I ask because I am currently selling mine for around $30K a year plus benefits, and I want to make sure I'm getting a good rate.

Is it wrong that whenever I get home from work that the only thing I want to do is strike people repeatedly in the face with a tack hammer until their cake hole stops moving? I feel like my entire day is spent wondering how I could possibly gone so wrong to end up in such a soul sucking position in life. The company I work for continually and repeatedly does the wrong thing on every level you could imagine. Every one I speak to tells me a different way to do my job, and many of them don't know how to do their job effectively. Whenever I feel like I am not qualified for my job, I am assured that I am doing well, yet every time I do feel like I've done my job well I get informed that it's not good enough.

I get told that whatever I thought I knew is apparently now wrong. When I complete my tasks quickly and efficiently, I get told that I'm not doing enough. When I take my time, I get told that I'm not doing my job right. I'm told that I need to curb myself, to suppress the thoughts and feelings that I have, while all around me, others complain freely and frequently. I get told I need to not care about my job so much, while all around me apathy and laziness run amok. I get told that I need to be more of a team player, while all around me, priorities are skewed. I get told to stop complaining, while all around me, discord and dissent hum like tracer bullets through the air. I get told I need to be cheerier, while all around me, threats of transfer, demotion, and termination waft like smoke, hanging over my shoulders like a shroud.

It's impossible to get straight answers, fast answers, or correct answers. I get ignored by our HR department when I have a good question, and answered when I ask what I perceive to be a silly question. When they DO contact me with answers to my silly questions, it's some of the dumbest illogic I've ever seen (like them telling me we are open on Christmas Day when clearly, we are not). I'm constantly told one thing, and then hit with another. I can not bring myself to trust anyone, because no matter what I'm told, it ends up being steamrolled under by a new truth the minute it's decided the old truth is no longer convenient. When I do decide to do something selfless, I don't complain about the pain it may cause, because I did it to myself for what I thought was a good cause. But when I DO complain about tasks that cause me pain, I get told I'm "selective" about what hurts.

Pain doesn't matter. Organization does not matter. Keeping a schedule does not matter. My opinion does not matter. My effort does not matter. My spirit does not matter. My complaints do not matter. My plans do not matter. My well being does not matter. My sanity does not matter. My comfort does not matter. All that matters is that I do what I'm told, when I'm told, and shut the hell up about it.

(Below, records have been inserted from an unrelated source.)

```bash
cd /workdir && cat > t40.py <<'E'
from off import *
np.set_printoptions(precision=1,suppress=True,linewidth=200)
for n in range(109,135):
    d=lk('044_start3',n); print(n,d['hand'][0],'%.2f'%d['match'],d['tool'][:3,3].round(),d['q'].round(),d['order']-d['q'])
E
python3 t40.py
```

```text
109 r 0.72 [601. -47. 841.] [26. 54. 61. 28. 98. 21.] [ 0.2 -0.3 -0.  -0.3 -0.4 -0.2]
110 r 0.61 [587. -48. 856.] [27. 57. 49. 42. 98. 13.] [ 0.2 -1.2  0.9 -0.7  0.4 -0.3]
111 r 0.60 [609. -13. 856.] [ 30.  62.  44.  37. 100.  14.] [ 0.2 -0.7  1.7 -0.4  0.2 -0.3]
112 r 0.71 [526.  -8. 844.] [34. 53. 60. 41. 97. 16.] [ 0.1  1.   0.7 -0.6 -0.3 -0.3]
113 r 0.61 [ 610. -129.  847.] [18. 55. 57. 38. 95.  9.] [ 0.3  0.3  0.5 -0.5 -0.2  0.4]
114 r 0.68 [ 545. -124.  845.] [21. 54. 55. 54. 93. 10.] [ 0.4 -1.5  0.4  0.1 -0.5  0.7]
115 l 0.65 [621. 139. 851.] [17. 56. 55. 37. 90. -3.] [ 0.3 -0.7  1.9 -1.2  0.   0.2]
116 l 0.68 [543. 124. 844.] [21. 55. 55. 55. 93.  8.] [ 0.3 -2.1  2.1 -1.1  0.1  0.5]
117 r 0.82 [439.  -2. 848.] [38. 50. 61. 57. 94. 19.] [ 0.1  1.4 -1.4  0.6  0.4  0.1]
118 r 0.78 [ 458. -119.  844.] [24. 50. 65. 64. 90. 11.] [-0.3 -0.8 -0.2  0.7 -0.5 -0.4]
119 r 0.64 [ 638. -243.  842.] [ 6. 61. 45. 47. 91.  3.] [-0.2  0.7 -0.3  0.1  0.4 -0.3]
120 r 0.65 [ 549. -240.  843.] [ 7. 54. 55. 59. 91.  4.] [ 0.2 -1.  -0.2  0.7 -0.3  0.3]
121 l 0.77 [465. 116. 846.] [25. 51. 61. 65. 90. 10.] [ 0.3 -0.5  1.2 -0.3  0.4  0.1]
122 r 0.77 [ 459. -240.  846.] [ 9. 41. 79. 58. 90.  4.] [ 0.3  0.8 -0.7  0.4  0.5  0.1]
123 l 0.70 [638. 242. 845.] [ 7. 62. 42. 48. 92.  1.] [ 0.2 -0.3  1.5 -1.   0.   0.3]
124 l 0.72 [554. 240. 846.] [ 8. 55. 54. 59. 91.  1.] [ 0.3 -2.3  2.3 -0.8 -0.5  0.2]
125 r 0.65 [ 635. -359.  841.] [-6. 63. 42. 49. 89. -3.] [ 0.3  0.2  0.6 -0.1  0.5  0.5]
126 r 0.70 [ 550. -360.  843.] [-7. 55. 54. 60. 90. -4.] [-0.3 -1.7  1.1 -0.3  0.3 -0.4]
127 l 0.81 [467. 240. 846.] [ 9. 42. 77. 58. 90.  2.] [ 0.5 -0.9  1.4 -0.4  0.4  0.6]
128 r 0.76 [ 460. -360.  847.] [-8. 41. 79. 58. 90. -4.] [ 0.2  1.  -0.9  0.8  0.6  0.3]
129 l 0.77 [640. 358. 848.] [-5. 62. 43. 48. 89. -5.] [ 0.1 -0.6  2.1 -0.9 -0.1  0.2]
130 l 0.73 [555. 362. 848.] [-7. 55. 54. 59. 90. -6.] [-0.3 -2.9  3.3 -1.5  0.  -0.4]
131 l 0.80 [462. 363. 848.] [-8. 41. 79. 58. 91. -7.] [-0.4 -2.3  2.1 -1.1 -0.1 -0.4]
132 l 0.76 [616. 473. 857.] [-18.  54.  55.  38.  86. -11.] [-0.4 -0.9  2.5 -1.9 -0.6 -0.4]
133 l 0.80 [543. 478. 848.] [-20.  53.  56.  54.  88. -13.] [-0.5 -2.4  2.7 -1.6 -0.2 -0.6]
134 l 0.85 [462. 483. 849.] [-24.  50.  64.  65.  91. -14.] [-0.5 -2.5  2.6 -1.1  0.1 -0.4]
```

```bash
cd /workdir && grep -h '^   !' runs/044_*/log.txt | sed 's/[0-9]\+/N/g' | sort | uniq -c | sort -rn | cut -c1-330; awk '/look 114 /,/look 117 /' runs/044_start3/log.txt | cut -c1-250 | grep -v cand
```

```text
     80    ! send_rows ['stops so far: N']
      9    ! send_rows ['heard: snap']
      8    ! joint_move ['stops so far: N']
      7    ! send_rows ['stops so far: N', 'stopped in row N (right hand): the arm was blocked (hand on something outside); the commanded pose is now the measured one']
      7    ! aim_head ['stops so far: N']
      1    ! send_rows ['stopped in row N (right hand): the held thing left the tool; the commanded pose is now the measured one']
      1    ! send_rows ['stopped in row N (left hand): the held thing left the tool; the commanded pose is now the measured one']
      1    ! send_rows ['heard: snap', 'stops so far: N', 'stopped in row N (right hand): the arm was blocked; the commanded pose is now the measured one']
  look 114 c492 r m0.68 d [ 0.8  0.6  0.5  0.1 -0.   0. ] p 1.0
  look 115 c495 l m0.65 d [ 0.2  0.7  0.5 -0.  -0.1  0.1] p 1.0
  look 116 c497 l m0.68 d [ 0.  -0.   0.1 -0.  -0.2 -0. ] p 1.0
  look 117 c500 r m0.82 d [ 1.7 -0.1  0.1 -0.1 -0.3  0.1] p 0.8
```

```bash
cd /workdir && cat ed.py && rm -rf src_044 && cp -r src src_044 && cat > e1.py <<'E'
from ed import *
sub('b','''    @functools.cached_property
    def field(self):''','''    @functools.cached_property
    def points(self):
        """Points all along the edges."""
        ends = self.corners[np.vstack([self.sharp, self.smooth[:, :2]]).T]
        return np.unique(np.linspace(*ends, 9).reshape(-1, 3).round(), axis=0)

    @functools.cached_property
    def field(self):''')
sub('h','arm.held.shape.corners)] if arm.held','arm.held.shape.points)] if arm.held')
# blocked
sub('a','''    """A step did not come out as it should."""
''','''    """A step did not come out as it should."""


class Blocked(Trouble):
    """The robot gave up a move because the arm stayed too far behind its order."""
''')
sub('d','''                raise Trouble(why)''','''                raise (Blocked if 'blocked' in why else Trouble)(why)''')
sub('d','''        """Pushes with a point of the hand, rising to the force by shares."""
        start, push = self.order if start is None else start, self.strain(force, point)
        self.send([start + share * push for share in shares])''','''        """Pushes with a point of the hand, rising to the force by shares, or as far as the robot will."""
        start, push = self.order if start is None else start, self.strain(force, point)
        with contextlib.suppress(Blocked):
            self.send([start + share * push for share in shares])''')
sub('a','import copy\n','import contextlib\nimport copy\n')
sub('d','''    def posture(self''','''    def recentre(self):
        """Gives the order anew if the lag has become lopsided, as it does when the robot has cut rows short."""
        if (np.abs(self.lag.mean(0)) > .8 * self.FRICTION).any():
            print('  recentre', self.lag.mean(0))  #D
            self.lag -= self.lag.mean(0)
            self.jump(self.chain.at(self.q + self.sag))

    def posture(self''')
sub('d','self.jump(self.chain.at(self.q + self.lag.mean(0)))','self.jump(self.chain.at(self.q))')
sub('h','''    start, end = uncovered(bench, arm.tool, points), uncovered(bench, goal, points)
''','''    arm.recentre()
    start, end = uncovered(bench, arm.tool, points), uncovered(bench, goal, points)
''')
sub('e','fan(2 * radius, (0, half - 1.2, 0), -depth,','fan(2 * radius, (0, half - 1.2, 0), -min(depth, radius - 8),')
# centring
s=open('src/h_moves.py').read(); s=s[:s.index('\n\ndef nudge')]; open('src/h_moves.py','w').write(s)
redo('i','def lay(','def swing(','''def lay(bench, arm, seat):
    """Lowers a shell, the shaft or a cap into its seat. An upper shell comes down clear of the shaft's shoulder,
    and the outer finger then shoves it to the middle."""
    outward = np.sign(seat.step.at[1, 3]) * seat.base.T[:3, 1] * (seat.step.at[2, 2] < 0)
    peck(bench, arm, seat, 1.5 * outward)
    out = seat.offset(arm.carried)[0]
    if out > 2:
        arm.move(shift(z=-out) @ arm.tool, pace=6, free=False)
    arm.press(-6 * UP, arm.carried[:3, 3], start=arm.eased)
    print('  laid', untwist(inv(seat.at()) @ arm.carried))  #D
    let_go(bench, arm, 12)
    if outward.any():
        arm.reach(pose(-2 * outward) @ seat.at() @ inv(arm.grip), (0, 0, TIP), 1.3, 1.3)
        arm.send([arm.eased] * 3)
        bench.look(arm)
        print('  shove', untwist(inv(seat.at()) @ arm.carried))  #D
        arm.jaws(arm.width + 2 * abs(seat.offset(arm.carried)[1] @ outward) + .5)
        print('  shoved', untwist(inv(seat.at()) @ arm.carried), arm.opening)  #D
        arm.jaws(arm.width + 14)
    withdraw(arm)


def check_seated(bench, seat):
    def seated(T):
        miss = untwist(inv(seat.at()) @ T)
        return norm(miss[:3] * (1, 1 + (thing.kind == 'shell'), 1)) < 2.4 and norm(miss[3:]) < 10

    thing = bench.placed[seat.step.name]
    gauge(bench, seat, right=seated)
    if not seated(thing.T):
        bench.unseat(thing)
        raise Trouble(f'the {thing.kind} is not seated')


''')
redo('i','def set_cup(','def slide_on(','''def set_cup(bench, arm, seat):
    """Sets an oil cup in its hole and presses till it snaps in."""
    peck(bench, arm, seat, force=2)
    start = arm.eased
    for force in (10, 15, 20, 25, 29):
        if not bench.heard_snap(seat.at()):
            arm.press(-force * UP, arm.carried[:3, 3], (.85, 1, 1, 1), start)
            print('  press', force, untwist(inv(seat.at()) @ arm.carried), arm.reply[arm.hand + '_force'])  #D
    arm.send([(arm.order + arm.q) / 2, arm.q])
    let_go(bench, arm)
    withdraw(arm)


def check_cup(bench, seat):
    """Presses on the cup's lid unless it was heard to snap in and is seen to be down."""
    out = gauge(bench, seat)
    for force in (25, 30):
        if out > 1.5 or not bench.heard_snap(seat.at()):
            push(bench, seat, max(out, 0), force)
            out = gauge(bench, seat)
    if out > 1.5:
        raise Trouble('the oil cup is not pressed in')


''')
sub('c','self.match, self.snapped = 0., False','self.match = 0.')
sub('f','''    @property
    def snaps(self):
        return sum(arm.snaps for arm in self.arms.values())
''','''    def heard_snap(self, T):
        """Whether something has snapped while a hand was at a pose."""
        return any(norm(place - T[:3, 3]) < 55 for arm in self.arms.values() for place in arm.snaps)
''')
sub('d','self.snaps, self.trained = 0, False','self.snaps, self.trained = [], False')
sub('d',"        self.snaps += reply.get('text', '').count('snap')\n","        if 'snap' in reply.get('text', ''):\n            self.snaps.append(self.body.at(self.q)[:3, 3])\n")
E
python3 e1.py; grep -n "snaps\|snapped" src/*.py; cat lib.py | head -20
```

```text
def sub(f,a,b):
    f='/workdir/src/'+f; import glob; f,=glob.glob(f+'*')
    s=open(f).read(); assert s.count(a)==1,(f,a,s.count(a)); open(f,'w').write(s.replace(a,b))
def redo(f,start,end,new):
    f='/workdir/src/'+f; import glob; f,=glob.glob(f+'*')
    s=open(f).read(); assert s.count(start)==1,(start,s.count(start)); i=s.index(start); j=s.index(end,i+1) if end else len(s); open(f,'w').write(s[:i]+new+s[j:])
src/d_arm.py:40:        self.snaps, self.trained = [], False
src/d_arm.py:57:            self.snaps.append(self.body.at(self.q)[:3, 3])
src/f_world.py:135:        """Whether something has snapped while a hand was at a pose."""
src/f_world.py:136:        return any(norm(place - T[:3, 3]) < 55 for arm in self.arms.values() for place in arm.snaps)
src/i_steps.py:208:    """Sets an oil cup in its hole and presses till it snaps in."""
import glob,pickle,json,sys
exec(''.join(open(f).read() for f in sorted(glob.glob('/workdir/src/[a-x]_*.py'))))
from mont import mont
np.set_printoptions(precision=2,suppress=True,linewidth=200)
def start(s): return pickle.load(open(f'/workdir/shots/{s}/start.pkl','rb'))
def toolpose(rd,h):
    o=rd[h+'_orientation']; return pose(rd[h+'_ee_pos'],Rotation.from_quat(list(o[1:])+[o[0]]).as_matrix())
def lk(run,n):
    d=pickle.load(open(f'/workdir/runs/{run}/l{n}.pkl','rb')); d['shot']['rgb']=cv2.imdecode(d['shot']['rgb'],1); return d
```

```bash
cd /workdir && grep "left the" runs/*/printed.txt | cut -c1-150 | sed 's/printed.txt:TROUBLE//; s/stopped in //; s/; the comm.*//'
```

The only thing keeping me in the soul crushing vice of bitterness and hatred I am in right now is that I might not find another job. Not that I am unemployable; I feel like my employer would be foolish to get rid of me, and I hear it to be true from many sources. But people way more qualified than me are still looking for work. I have considered going back to being a custodian. Let me reiterate that; I hate my job SO much that I have considered, seriously and often, going back to a job where cleaning up puke with sawdust is a possible- and PROBABLE- task. If my back weren't in such a state of constant pain, I would likely have applied for that and any number of other physically demanding jobs already.

But I can't. My physical skills are hindered. My design skills are outdated. My phone skills are a matter for psychologists far wiser than anyone I work with to debate. And my people skills have been crushed to a fine talc by the oppressive weight of the hypocrisy of it all. So here I lie, trapped like a bug in sap.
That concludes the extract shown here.